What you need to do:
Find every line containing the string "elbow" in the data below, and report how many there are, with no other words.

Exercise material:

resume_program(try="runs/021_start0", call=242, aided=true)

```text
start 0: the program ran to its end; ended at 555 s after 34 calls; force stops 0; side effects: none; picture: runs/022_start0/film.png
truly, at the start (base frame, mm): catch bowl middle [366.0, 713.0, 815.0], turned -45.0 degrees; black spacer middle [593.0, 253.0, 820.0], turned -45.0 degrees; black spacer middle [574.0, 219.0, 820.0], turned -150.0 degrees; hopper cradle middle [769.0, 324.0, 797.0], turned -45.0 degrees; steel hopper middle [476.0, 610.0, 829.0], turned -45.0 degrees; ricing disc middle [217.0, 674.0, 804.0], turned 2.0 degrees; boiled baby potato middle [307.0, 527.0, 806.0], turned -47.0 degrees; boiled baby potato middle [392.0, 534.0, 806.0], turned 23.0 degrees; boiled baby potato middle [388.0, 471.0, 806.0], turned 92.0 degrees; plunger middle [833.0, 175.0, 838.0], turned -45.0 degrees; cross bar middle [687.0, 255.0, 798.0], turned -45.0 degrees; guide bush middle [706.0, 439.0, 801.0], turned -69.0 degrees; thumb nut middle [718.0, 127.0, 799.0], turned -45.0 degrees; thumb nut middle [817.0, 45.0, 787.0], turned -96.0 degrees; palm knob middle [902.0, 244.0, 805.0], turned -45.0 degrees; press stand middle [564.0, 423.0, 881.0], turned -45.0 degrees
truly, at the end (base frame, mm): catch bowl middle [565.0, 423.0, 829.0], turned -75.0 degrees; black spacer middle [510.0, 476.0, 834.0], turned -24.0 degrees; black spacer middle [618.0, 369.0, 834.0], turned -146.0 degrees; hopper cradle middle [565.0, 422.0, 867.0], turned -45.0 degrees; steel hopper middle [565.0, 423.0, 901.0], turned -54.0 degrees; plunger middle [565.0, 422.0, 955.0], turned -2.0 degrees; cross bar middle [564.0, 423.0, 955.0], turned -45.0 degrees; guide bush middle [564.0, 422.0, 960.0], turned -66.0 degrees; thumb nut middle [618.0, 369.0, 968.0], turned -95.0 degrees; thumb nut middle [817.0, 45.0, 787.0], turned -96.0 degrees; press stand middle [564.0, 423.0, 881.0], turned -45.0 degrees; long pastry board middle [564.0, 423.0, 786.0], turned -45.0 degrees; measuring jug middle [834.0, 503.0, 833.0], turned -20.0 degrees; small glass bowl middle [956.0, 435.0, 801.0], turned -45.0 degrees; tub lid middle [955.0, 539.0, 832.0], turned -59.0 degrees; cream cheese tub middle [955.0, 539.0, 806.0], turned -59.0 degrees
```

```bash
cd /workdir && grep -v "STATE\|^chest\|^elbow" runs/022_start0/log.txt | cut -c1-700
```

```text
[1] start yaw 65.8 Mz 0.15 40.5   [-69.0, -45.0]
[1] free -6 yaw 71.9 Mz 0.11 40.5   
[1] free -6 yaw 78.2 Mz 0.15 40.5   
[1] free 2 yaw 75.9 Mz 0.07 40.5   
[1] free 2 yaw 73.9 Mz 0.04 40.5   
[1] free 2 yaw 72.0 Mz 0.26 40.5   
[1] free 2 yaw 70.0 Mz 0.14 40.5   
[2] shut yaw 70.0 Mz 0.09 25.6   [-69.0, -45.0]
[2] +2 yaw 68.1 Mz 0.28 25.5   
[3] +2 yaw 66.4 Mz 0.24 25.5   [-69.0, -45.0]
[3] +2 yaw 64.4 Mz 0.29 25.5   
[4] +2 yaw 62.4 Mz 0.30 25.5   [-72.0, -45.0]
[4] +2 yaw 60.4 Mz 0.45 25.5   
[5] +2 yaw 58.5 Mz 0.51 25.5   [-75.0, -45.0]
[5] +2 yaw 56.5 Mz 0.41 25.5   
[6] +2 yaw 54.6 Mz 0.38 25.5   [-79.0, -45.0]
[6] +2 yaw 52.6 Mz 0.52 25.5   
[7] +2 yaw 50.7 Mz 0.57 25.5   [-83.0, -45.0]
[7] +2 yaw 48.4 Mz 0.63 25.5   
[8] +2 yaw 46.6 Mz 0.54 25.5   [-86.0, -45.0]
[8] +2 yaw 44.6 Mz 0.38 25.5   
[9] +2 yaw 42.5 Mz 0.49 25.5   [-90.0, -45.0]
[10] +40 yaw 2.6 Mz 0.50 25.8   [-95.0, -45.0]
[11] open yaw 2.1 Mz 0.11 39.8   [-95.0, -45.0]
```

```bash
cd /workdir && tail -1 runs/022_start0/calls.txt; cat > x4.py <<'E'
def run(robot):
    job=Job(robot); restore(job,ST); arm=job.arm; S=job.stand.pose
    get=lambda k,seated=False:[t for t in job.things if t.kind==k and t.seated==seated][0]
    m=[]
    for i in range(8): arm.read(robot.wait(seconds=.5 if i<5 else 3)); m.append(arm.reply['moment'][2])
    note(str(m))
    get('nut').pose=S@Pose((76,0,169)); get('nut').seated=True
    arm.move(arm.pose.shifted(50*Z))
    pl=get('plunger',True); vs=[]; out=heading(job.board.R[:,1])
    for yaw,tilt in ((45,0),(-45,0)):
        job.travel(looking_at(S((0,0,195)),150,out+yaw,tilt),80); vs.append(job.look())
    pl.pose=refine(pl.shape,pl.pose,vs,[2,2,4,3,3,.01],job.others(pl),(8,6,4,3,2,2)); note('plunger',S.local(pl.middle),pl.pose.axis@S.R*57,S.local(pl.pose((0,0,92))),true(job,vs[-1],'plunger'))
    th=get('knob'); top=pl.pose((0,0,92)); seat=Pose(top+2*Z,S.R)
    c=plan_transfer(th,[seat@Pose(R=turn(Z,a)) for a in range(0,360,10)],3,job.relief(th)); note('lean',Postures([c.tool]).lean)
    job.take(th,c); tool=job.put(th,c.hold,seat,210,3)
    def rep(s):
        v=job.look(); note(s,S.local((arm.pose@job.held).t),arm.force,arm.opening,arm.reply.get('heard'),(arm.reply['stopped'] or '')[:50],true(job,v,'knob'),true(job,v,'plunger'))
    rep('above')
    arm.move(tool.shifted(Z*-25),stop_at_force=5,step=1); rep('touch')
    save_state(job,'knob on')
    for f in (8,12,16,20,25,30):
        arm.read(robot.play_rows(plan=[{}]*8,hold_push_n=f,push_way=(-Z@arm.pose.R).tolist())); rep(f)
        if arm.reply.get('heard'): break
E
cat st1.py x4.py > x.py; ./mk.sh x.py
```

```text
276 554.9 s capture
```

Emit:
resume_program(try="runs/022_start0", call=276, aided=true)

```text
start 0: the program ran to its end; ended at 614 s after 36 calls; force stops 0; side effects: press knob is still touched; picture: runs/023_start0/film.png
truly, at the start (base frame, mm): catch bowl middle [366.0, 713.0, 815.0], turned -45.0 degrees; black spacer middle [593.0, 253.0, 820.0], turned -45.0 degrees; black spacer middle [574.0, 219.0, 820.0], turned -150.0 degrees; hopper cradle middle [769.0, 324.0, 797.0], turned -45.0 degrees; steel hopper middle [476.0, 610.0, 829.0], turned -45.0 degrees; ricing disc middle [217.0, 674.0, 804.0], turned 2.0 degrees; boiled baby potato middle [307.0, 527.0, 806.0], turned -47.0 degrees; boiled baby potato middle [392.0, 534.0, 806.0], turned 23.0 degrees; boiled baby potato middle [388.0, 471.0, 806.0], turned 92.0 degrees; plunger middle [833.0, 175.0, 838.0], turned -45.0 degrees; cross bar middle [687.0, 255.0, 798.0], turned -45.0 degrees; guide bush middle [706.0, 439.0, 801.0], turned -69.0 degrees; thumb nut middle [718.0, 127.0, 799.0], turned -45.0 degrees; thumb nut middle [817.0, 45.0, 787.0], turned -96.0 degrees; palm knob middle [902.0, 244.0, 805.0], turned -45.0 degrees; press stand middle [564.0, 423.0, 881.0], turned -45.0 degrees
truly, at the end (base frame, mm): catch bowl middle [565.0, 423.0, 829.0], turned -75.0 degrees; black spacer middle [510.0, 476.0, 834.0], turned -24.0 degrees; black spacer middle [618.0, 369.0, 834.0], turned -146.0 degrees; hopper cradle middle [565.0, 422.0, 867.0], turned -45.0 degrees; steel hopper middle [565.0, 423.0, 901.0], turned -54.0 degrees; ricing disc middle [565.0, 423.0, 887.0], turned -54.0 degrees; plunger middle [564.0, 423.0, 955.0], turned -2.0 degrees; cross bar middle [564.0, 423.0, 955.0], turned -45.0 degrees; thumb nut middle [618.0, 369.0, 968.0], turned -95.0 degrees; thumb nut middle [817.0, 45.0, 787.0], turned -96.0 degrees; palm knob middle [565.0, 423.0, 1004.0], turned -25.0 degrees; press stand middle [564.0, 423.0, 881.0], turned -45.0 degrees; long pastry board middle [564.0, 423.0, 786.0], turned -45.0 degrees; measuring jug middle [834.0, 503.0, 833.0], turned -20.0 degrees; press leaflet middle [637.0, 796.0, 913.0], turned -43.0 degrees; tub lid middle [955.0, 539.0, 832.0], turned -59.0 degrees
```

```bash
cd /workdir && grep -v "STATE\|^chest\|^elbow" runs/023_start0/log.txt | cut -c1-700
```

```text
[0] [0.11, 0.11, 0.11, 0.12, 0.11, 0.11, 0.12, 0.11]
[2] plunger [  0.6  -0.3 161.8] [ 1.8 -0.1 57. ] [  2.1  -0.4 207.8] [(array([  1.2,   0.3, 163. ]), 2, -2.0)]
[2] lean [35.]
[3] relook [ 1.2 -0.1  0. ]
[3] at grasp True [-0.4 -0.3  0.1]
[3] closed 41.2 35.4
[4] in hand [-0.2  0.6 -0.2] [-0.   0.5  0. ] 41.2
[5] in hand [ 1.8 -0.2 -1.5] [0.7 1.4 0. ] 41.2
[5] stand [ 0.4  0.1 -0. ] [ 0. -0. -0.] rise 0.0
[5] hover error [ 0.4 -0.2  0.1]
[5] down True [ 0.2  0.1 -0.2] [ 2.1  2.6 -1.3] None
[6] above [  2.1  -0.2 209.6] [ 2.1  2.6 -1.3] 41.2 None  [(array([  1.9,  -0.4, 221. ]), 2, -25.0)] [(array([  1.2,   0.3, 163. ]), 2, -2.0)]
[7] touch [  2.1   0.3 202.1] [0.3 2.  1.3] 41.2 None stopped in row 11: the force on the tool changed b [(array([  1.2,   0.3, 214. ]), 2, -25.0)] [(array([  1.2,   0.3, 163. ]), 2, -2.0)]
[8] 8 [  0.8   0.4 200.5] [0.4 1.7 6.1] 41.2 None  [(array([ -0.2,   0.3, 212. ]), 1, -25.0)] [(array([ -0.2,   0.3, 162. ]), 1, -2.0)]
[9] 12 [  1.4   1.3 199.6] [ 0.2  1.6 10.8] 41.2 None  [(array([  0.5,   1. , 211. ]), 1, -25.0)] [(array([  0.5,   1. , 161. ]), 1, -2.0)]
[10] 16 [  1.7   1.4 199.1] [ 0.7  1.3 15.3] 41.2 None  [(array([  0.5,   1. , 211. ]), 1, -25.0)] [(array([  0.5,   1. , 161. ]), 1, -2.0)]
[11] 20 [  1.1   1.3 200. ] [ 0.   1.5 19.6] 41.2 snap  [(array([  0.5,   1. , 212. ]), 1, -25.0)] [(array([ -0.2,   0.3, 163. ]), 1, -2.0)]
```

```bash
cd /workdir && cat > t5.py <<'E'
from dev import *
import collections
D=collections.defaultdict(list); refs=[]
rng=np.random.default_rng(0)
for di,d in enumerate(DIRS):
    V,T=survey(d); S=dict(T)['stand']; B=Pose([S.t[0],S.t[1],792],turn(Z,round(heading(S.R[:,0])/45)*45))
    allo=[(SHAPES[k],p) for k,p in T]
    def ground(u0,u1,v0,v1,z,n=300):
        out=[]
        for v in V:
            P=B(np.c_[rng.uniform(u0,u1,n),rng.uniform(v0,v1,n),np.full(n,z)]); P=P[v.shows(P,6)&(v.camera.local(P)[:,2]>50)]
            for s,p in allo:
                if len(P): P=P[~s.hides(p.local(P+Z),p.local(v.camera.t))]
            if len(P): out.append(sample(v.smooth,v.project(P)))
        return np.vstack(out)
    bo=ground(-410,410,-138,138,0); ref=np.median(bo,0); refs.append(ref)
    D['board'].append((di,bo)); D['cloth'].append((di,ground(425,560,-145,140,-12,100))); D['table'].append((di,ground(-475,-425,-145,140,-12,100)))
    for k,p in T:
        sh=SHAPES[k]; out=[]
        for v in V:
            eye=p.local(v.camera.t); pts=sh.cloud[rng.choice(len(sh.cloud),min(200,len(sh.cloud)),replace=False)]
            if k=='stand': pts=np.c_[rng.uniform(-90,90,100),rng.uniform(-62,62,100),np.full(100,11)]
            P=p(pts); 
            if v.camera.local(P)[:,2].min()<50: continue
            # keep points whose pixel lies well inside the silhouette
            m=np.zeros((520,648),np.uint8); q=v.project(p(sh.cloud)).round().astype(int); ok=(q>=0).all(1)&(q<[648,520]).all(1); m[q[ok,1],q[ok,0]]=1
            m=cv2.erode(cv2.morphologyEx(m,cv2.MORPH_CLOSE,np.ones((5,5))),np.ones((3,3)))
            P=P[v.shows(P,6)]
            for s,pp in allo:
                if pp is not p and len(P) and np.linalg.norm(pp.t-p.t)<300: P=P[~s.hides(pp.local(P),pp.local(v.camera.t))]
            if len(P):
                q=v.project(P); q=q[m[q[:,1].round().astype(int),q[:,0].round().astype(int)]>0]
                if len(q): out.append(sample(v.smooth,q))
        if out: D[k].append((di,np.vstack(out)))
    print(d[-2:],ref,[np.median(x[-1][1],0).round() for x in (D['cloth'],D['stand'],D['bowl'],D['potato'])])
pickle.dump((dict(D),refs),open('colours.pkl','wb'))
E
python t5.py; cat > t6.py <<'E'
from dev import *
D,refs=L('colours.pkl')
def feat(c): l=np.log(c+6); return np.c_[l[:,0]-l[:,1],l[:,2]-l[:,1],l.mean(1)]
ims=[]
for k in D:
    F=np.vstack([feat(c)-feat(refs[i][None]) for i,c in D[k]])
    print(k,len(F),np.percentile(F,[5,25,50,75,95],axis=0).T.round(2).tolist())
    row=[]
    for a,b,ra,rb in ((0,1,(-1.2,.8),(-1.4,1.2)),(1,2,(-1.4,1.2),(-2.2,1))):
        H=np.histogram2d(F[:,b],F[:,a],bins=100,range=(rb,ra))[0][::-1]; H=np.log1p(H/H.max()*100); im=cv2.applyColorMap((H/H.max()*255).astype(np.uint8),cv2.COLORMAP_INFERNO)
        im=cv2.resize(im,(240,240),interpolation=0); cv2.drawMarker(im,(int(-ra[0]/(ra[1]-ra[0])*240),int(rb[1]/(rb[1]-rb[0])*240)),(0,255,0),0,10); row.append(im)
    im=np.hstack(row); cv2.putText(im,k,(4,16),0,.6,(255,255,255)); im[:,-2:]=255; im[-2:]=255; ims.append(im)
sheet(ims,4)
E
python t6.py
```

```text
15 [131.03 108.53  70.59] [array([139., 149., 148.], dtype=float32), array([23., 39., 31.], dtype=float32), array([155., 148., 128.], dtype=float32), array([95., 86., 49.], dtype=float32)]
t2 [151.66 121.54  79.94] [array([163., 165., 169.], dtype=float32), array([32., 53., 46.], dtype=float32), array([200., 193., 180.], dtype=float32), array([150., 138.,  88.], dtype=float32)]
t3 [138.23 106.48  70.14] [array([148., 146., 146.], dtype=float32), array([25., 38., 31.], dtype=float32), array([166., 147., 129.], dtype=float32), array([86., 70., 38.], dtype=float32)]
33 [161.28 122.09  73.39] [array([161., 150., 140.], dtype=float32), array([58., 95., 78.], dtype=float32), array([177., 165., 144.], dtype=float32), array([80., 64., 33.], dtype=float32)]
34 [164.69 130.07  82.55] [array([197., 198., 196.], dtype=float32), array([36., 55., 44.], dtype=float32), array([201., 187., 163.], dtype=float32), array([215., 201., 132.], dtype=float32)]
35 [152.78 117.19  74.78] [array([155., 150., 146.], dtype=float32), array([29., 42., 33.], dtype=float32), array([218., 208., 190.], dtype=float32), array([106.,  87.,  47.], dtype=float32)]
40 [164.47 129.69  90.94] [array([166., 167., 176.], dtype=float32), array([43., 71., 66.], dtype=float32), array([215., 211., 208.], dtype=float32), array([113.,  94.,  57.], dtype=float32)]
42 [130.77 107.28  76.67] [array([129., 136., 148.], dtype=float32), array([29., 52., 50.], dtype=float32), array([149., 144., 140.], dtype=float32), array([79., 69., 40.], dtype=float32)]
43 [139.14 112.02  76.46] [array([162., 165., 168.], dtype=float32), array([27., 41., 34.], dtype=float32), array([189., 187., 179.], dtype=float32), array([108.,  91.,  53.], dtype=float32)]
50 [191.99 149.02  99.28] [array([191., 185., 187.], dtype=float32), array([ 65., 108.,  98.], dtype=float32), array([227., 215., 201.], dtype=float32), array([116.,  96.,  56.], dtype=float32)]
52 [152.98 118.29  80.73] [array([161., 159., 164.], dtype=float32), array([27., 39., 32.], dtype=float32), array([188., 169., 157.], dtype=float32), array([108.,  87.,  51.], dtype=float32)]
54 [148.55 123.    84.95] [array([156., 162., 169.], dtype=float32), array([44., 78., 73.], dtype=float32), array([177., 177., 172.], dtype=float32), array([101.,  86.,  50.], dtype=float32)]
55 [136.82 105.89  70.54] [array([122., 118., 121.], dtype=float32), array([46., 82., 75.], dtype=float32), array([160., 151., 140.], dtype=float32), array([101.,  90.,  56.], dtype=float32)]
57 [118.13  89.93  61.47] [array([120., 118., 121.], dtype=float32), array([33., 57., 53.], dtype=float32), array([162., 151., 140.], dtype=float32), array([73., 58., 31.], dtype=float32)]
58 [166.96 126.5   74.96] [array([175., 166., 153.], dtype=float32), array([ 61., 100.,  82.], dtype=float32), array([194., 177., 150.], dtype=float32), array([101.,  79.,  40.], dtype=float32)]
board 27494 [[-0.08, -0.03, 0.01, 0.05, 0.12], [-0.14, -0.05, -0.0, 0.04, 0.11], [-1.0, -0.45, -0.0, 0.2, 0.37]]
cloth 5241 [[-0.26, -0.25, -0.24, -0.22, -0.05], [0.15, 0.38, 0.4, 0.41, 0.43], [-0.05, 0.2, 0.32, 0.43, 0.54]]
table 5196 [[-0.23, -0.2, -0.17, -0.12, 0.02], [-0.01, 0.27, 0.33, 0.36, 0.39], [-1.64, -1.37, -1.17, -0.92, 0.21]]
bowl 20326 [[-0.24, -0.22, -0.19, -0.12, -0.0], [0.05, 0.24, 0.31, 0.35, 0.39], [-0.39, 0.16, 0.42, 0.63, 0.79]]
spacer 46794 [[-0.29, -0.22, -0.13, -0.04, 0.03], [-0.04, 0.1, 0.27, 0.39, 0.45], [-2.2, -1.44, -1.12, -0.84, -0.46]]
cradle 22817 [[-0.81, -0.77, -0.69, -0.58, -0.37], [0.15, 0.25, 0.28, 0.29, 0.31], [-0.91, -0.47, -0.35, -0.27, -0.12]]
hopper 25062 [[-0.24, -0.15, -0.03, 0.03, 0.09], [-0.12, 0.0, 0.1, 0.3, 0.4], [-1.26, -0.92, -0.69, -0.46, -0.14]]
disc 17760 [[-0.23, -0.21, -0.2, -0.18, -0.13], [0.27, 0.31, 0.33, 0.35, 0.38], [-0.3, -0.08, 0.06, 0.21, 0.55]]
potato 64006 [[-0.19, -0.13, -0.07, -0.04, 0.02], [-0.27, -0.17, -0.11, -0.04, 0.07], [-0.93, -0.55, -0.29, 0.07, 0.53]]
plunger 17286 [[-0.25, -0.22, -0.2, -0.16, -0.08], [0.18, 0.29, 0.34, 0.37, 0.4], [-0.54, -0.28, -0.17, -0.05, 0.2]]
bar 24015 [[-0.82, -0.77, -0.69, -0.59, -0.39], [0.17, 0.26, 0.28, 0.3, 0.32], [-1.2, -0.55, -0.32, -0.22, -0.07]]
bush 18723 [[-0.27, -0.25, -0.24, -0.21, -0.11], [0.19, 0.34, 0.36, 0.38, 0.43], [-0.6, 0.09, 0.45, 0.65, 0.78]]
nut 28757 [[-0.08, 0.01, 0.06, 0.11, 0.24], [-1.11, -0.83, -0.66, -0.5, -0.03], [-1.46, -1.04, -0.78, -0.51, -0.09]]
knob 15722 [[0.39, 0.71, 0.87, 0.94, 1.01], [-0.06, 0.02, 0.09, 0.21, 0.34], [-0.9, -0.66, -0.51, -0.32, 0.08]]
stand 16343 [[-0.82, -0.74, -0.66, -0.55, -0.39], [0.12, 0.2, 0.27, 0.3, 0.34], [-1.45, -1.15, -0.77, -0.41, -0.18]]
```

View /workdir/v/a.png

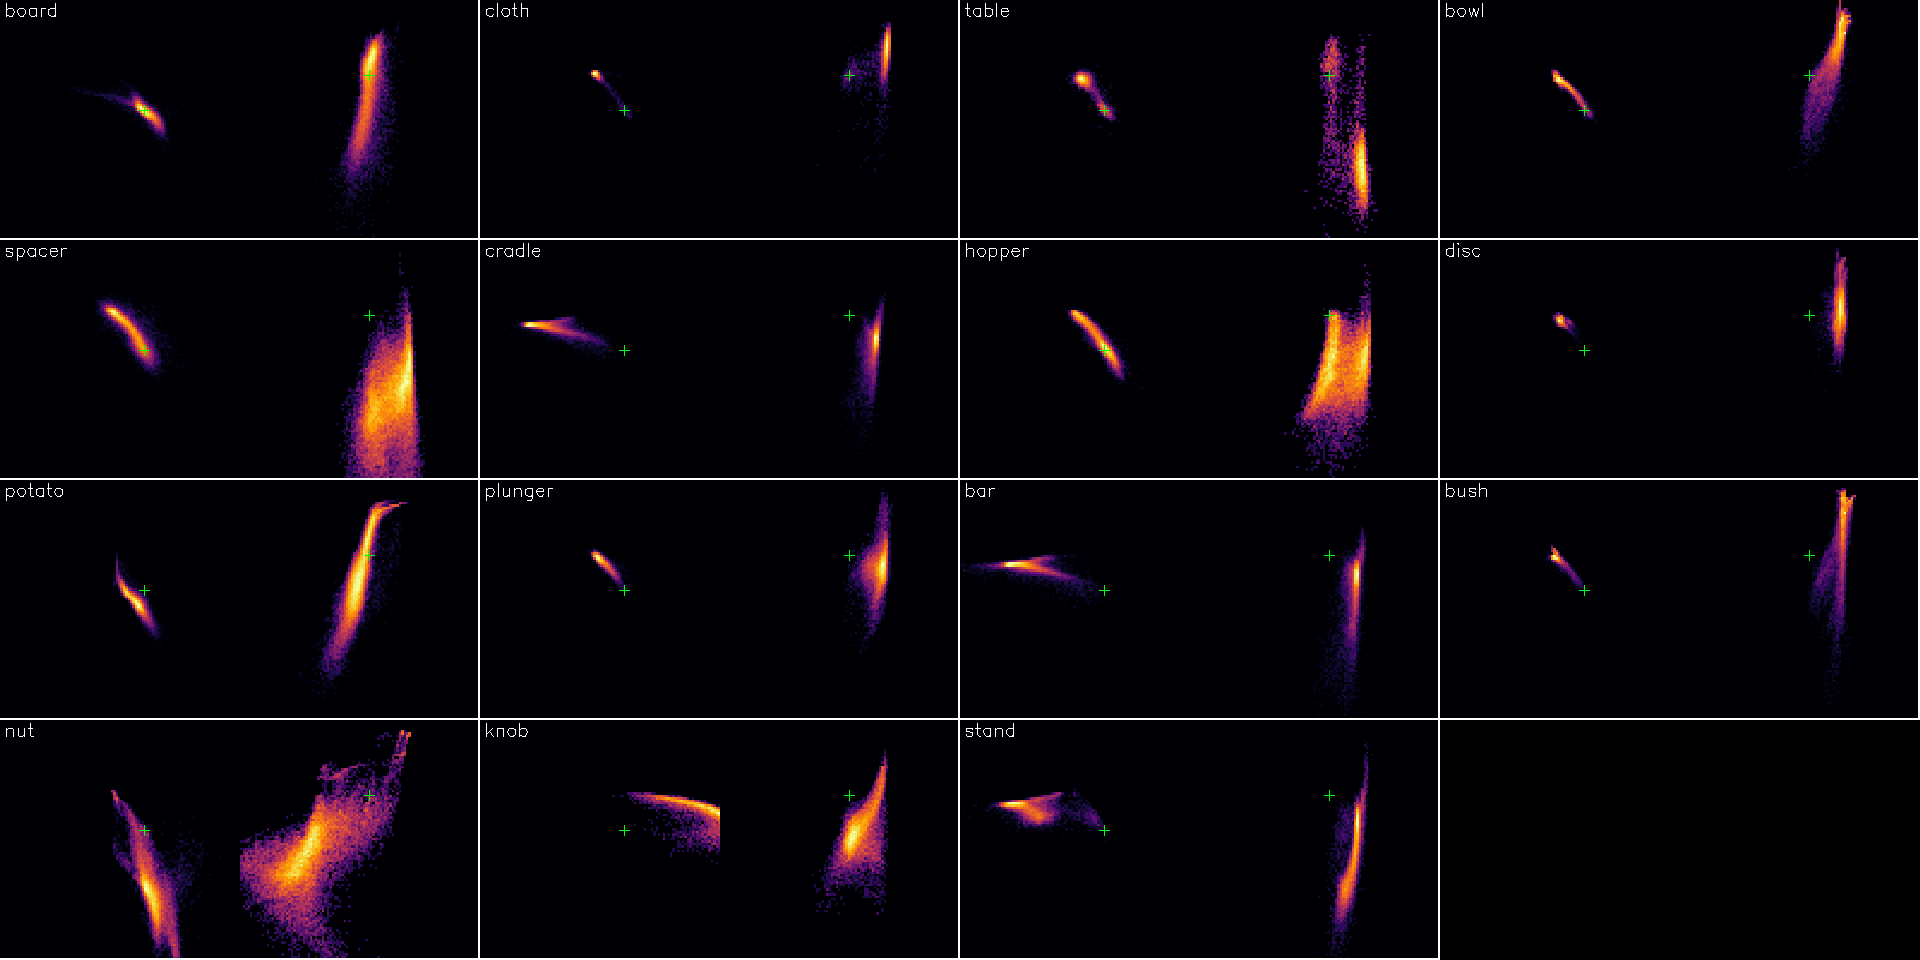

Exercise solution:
2